Harus bagaimana? Entah, apa yang terbaik bagiku dan harus aku lakukan untuk mengakhiri segala kesulitan ini. Sering untuk sejenak aku coba memikirkan semuanya. Bersama waktu aku bermimpi ria dan bersama waktu juga aku sering terlelap serta sulit bangun untuk memulai semuanya kembali. Aku pernah merasakan sesuatu yang indah dan semuanya membuat hatiku sumringah. Akan tetapi, aku juga tak lepas dari kesulitan dalam menjalani hari-hari ini.
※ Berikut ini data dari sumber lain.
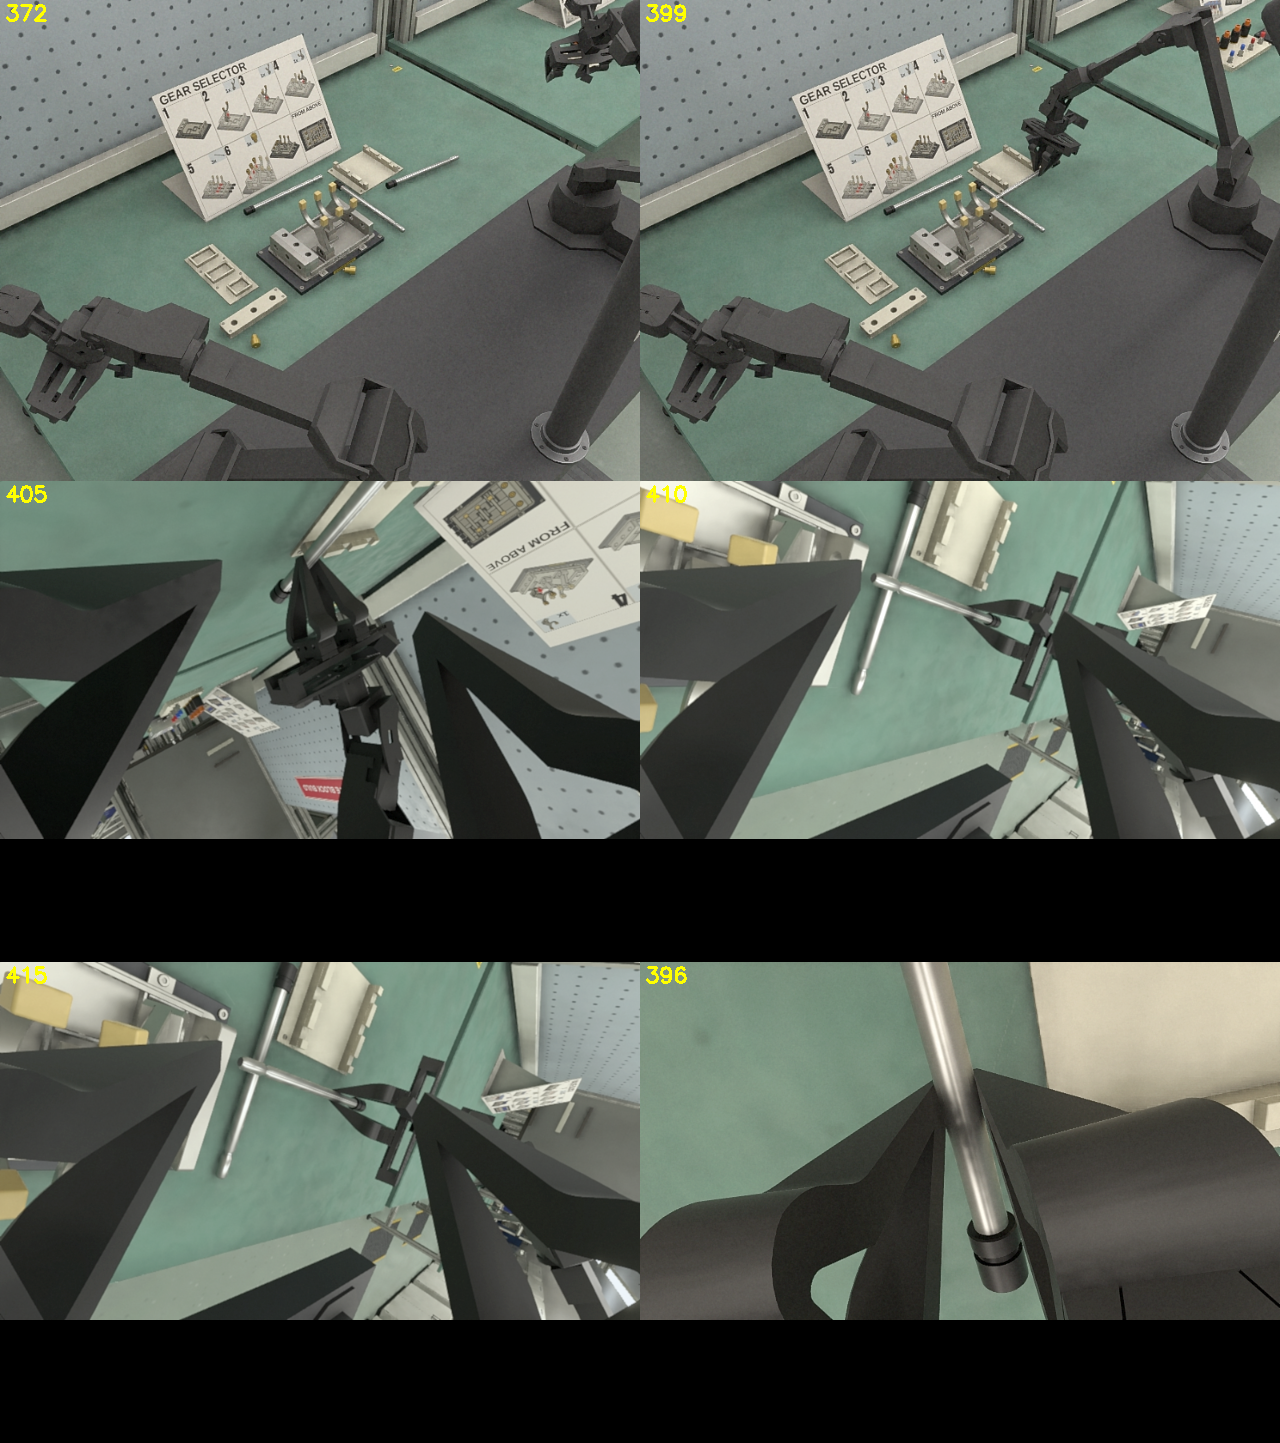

Pernah kulakukan apa yang seharusnya kulakukan dan begitu juga dengan apa yang tidak harus aku lakukan. Itu semua terjadi hanya karena kuingin meraih apa yang aku impikan. Pada akhirnya, aku akan terus mencoba memperbaiki diriku. Melepaskan diriku sejenak dalam penat dan kembali memulai semuanya dari suatu titik yang kusebutkan dengan titik kebangkitan. Aku ingin bangkit dan jauh dari kata putus asa. Aku ingin berjalan seperti mauku sembari memilah segala bisikan-bisikan yang akan membuatku terus bersemangat. Aku juga ingin terus bekerja keras untuk mengakhiri pelak-pelik hidupku, walaupun aku harus tertahir menghadapinya. Tuhan, tolong aku.....

22 Januari 2009.
(Kutulis saat-saat mataku tak dapat kupejamkan dengan mesra)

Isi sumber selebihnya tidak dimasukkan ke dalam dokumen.